Of the 40,000 tuberculosis (TB) cases recorded in the city in 2013, more than 4,000 patients were relapse cases, according to civic health department data. The count of relapse cases has remained constant over the last few years — an indicator of the poor living conditions and of the hurdles in the treatment regime followed in public hospitals.

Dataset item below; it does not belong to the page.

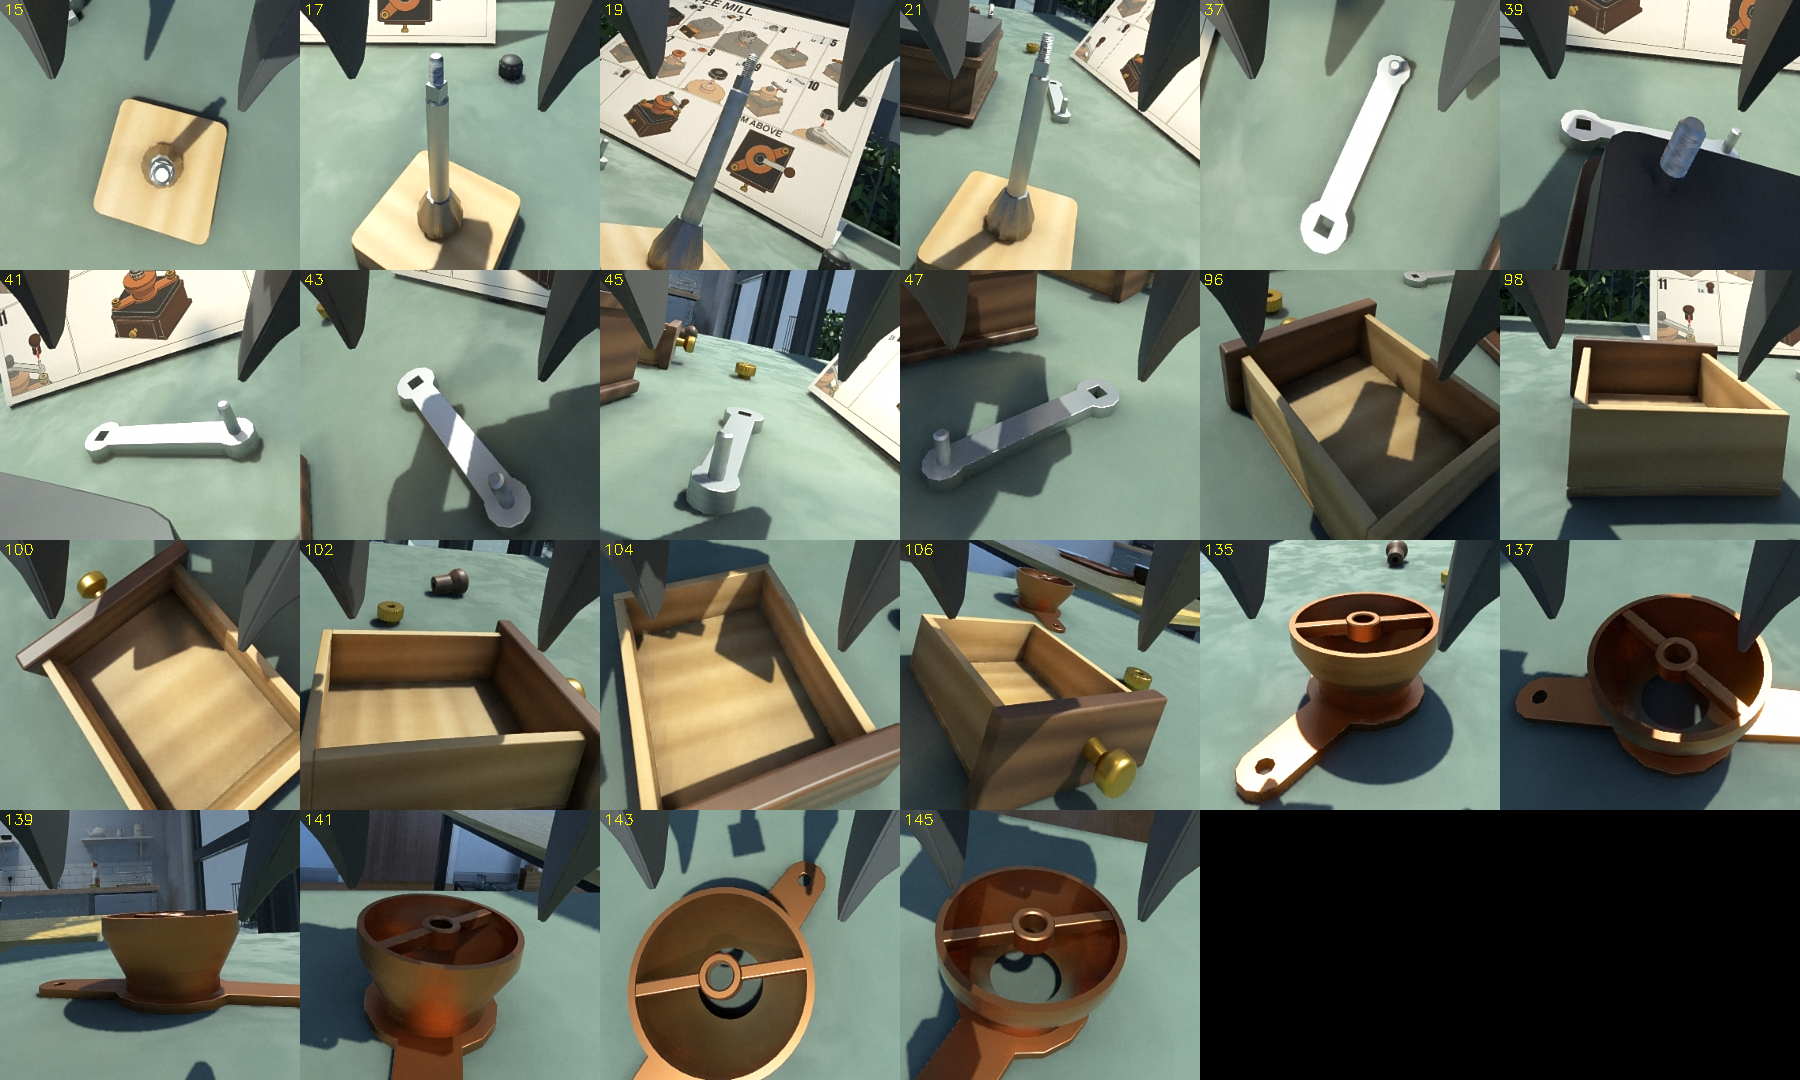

In 2013, over 10 per cent TB cases (4,467) were for re-treatment. In 2012, the figure stood at 4,460 of 30,828 cases, and in 2011 it was 4,329 of 29,212 cases. According to estimates, the actual count of relapse cases may be higher, as not all private hospitals are accounted for by the civic health department.
Dr Rajendra Nanavare, medical superintendent at the BMC-run Sewri TB hospital, said, “Sometimes, the bacteria lies dormant inside the patient’s body. The treatment regime gets over and the patient is cured. But whenever bacteria gets active, a relapse takes place.”
Nanavare added, “Quite often, patients don’t complete the treatment cycle and drop out in between. Chances of relapse in them are higher.”
The reasons for drop-out ranges from lack of finances to improper facilities in public hospitals. Sandeep Rai (22), a multi-drug resistant (MDR) TB patient in Sewri TB hospital, said, “The bedsheets and clothes are not changed daily. It’s better to be at home and take the medicines than stand the risk of contracting other infections at the hospital.”
Dr Zarir Udwadia, chest surgeon at P D Hinduja hospital, said, “In slums, the situation is worse. An entire family lives in 10 by 10 ft room and the hygiene conditions are poor. A cured patient already suffers from low immunity and he can easily contract TB again.”
According to the BMC, slums in Dharavi and Govandi contribute the most to the TB pool in the city. In November 2013, Dharavi had 2,993 and Govandi had 1,649 TB cases. The two GeneXpert machines there have helped in detecting more cases.
However, KEM hospital’s head of the chest department Dr Amita Athavale said, “The treatment may cure the patient of a particular strain of bacteria but due to low immunity, irrespective of living conditions, one may contract another strain.”
While the BMC is regularly involved in anti-TB campaigns, it is doing little to improve the living conditions of slum-dwellers, say residents. “With open drains and unclean toilets in our slum, people fall ill frequently. Even if a member in our family keeps coughing, we have to stay in the same room because there is no other place to go,” said Reshma Singh (25), resident of Mograpada slum. She lives with five more members in a small room.
Over the last three years, the count of Multi Drug Resistant (MDR) and Extensively Drug Resistant (XDR) TB cases has noticeably increased. From 181 new patients diagnosed with MDR TB and 288 already receiving treatment for it in 2011, the figure rose to 2,195 new patients diagnosed with MDR TB and 1,935 on treatment in 2012. In 2013, a whopping 2,903 patients were diagnosed with MDR TB and 2,604 were on treatment.
Dr Minnie Khetarpal, BMC’s TB control officer, said, “Though MDR cases are rising, patients receive second-line treatment. But in XDR cases, patients respond to very few drugs. Currently, Bedaquilin is considered a wonder drug, but is under clinical trials in India.” The drug, which has been used on five patients in Mumbai, is being imported from Belgium.
In 2013, the count of XDR TB rose to 90 cases from 32 in 2012. This year till now, 24 patients have been labelled as XDR by the BMC.